It is a very vivid picture that Joshua draws of the effects of that sinful compromise with their Canaanite neighbours against which he had warned them. "If ye do in any wise go back, and cleave unto the remnant of these nations, even these that remain among you, and shall make marriages with them, and go in unto them, and they to you: know for a certainty that the Lord your God will no more drive out any of these nations from before you; but they shall be snares and traps unto you, and scourges in your sides, and thorns in your eyes, until ye perish from off this good land which the Lord your God hath given you."
The Garden of Eden was not the only paradise that sin ruined. Here was something like a new paradise for the children of Israel; and yet there was a possibility—more than a possibility—of its being ruined by sin. The history of the future showed that Joshua was right. The Canaanites remaining in the land were scourges and thorns to the people of Israel, and the compliance of Israel with their idolatrous ways led first to invasion and oppression, then to captivity and exile, and finally to dispersion over the face of the earth. However sin may deceive at the beginning, in the end it always proves true to its real character—"the wages of sin is death." The trouble is that men will not believe what they do not like to believe. Sin has many a pleasure; and as long as the pleasure is not gross, but wears an air of refinement, there seems no harm in it, and it is freely enjoyed. But, unseen, it works like dry-rot, pulverising the soul, destroying all traces of spiritual relish or enjoyment of Divine things, and attaching the heart more strongly to mere material good. And sometimes when death comes in sight and it is felt that God has to be reckoned with, and the effort is honestly made to prepare for that solemn meeting by looking to the Divine Redeemer, the bent of the heart is found to be entirely the other way. Faith and repentance will not come; turning Godwards is an uncongenial, an impossible attitude; the heart has its roots too much in the world to be thus withdrawn from it. They allowed themselves to be drawn away from their early hope by the influence of worldly fellowship, to find that it profits a man nothing to gain the whole world if he lose his own soul.

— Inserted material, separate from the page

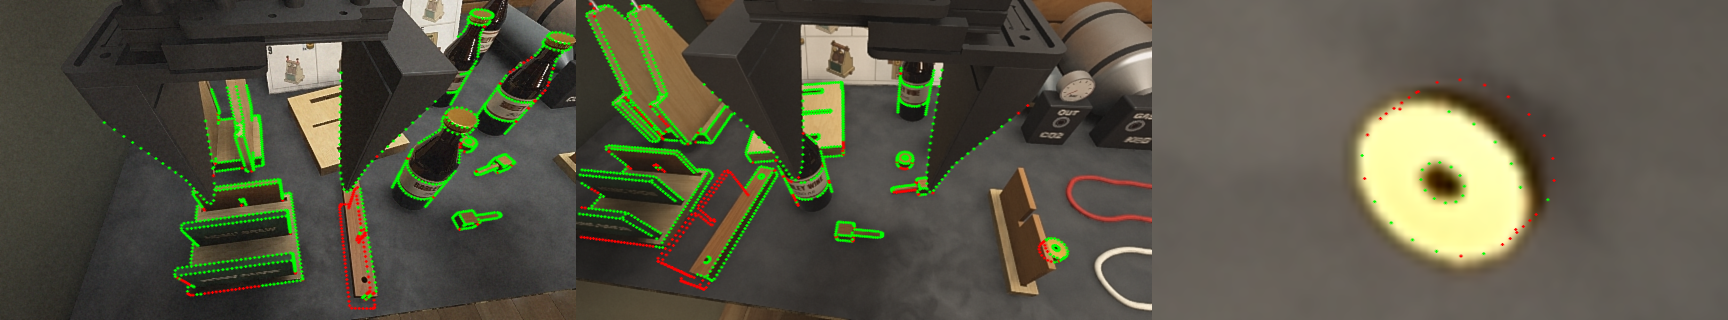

How awful are the words of St. James: "Ye adulterers and adulteresses, know ye not that the friendship of the world is enmity with God? Whosoever, therefore, will be a friend of the world is the enemy of God."
[CHAPTER XXXII.]
JOSHUA'S LAST APPEAL.
Joshua xxiv.
It was at Shechem that Joshua's last meeting with the people took place. The Septuagint makes it Shiloh in one verse (ver. 1), but Shechem in another (ver. 25); but there is no sufficient reason for rejecting the common reading. Joshua might feel that a meeting which was not connected with the ordinary business of the sanctuary, but which was more for a personal purpose, a solemn leave-taking on his part from the people, might be held better at Shechem. There was much to recommend that place. It lay a few miles to the north-west of Shiloh, and was not only distinguished (as we have already said) as Abraham's first resting-place in the country, and the scene of the earliest of the promises given in it to him; but likewise as the place where, between Mounts Ebal and Gerizim, the blessings and curses of the law had been read out soon after Joshua entered the land, and the solemn assent of the people given to them. And whereas it is said (ver. 26) that the great stone set up as a witness was "by the sanctuary of the Lord," this stone may have been placed at Shiloh after the meeting, because there it would be more fully in the observation of the people as they came up to the annual festivals (see 1 Sam. i. 7, 9). Shechem was therefore the scene of Joshua's farewell address. Possibly it was delivered close to the well of Jacob and the tomb of Joseph; at the very place where, many centuries later, the New Testament Joshua sat wearied with His journey, and unfolded the riches of Divine grace to the woman of Samaria.
1. In the record of Joshua's speech contained in the twenty-fourth chapter, he begins by rehearsing the history of the nation. He has an excellent reason for beginning with the revered name of Abraham, because Abraham had been conspicuous for that very grace, loyalty to Jehovah, which he is bent on impressing on them. Abraham had made a solemn choice in religion. He had deliberately broken with one kind of worship, and accepted another. His fathers had been idolaters, and he had been brought up an idolater. But Abraham renounced idolatry for ever. He did this at a great sacrifice, and what Joshua entreated of the people was, that they would be as thorough and as firm as he was in their repudiation of idolatry. The rehearsal of the history is given in the words of God to remind them that the whole history of Israel had been planned and ordered by Him. He had been among them from first to last; He had been with them through all the lives of the patriarchs; it was He that had delivered them from Egypt by Moses and Aaron, that had buried the Egyptians under the waters of the sea, that had driven the Amorites out of the eastern provinces, had turned the curse of Balaam into a blessing, had dispossessed the seven nations, and had settled the Israelites in their pleasant and peaceful abodes.